Segundo o que a psicóloga Patrícia Câmara conta à NiT, “é difícil dar uma resposta única” sobre a razão deste fenómeno. Para a especialista, o que está em causa não se resume à tristeza ou à depressão clássica, mas sim ao mal-estar mais estrutural, que reflete “uma atmosfera que não está muito respirável”. Há, sobretudo, uma sensação de pressão constante, de incerteza e de perda de perspectiva para o futuro.

Estes fatores resultam, principalmente, da fragilização do sentido de comunidade e do reforço de dinâmicas mais individualizadas. A psicóloga sublinha que, nos últimos tempos, houve um movimento centrado nas necessidades individuais, em detrimento das coletivas, o que acabou por gerar mais solidão. “A saúde mental nunca será a ausência de laços sociais com a comunidade”, realça.

O impacto dos telemóveis e das redes sociais é outro dos fatores frequentemente apontados. “Não há a possibilidade de digerir o que nelas se passa”, lamenta. O problema não reside, então, apenas nas plataformas digitais, mas na forma como estas se inserem num contexto de hiperestimulação permanente.

Isto porque, atualmente, os jovens portugueses vivem num ambiente “muito intoxicado de informação que nos rouba capacidade de organização mental e de contemplação”, o que não dá a hipótese de refletirem sobre aquilo que estão a vez e, por vezes, a sentir. Esta aceleração constante dificuldade algo essencial: a capacidade de estarem a sós consigo próprios.

“Isto tem-se vindo a acentuar pelo sofrimento psicológico que não passa tanto pela tristeza, mas sim pela perda de sentido”, explica. A tensão mundial é outro problema incontornável. As guerras contribuem, afinal, para uma maior sensação de ameaça global.
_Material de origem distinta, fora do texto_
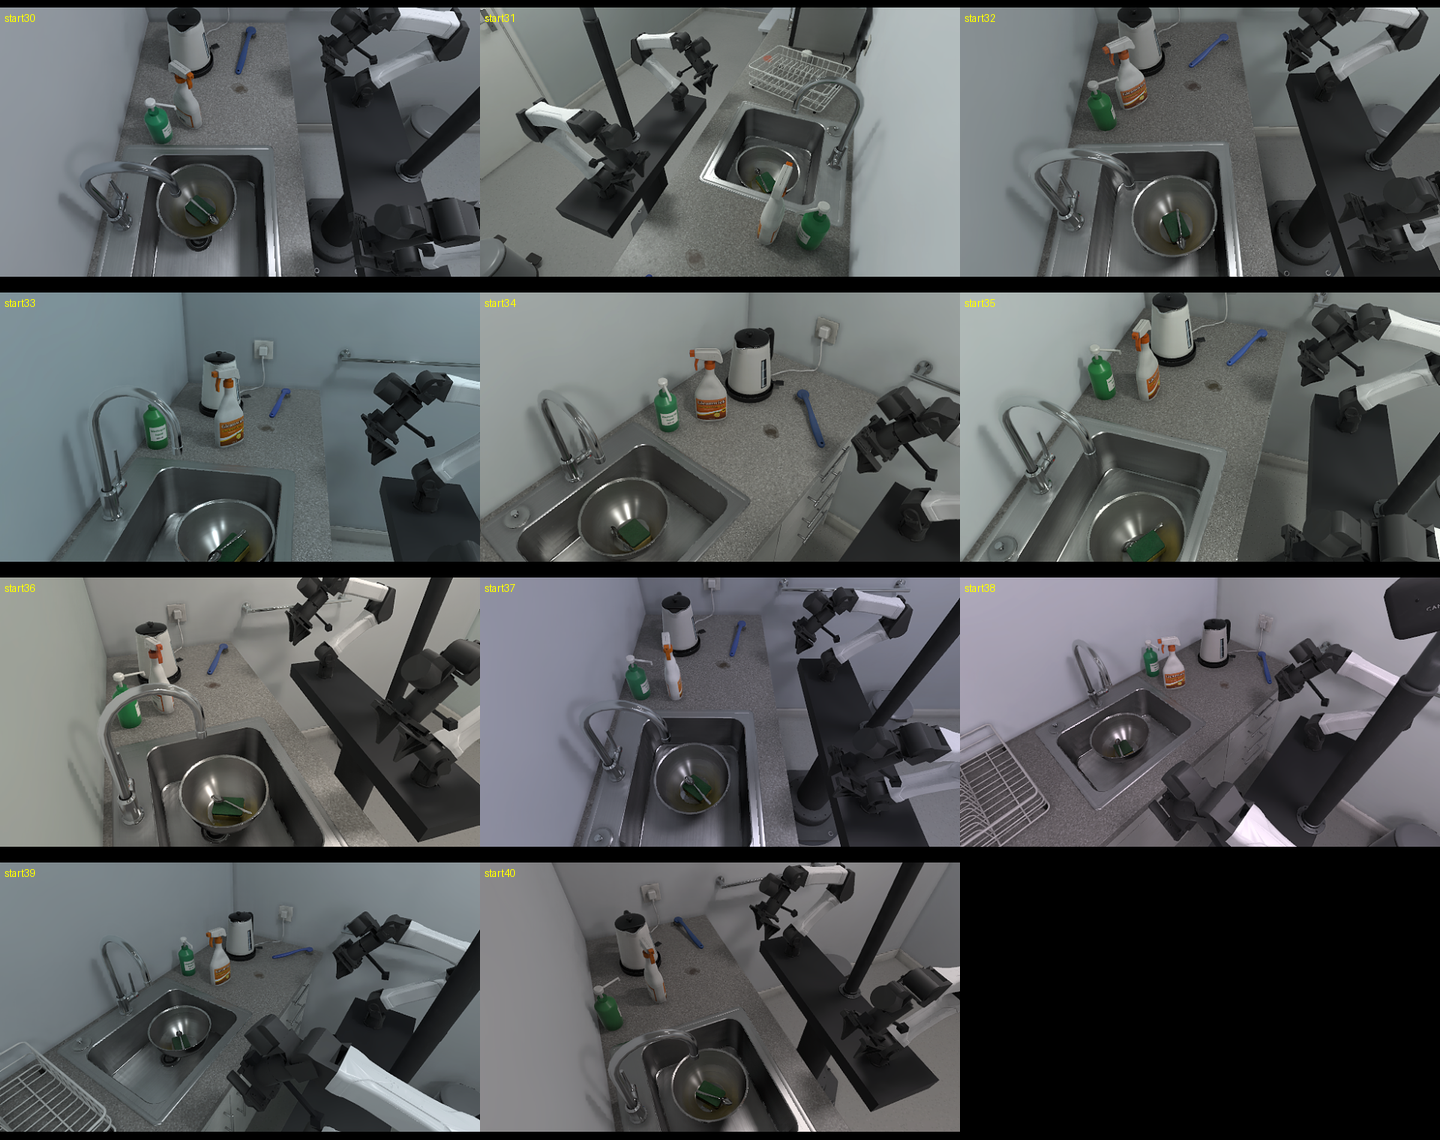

Os conflitos internacionais acabam por impactar diretamente o sentido de futuro dos jovens, que sentem as suas expectativas ameaçadas. “A sensação de futuro e entusiasmo ficam cortados pelo que parece ser a diminuição de algumas possibilidade que tínhamos há 15 anos.” Apesar de haver, em muitos casos, laços familiares mais fortes, Patrícia Câmara alerta que isso não é suficiente para travar o sofrimento.

Para a psicóloga, assiste-se também a uma diminuição do pensamento em profundidade sobre a própria existência. O que é que isto significa? Não temos tempo (e espaço) para refletirmos. “A nossa capacidade de digerir tudo o que acontece é difícil, especialmente para quem cresceu com a Internet e redes sociais.”

A consequência é um ambiente de hipervigilância e autoproteção entre os jovens portugueses, quase como “se nos fechássemos ao mundo”. “Quando formamos paredes à nossa volta, empobrecemos a nossa vida”, lamenta.

Patrícia Câmara também deixa alguns conselhos para contornar esta tendência. Antes de mais, deve parar para pensar sobre tudo e, também, um “questionamento sobre o que se vai passando nas redes sociais”.

A psicóloga sugere também a criação de mais formas de estar com os outros, reforçando vínculos reais e experiências partilhadas. “Vamos aprender coisas sobre os outros quando vivemos e isso vai trazer-nos respostas interessantes para lidarmos com as nossas questões”, afirma.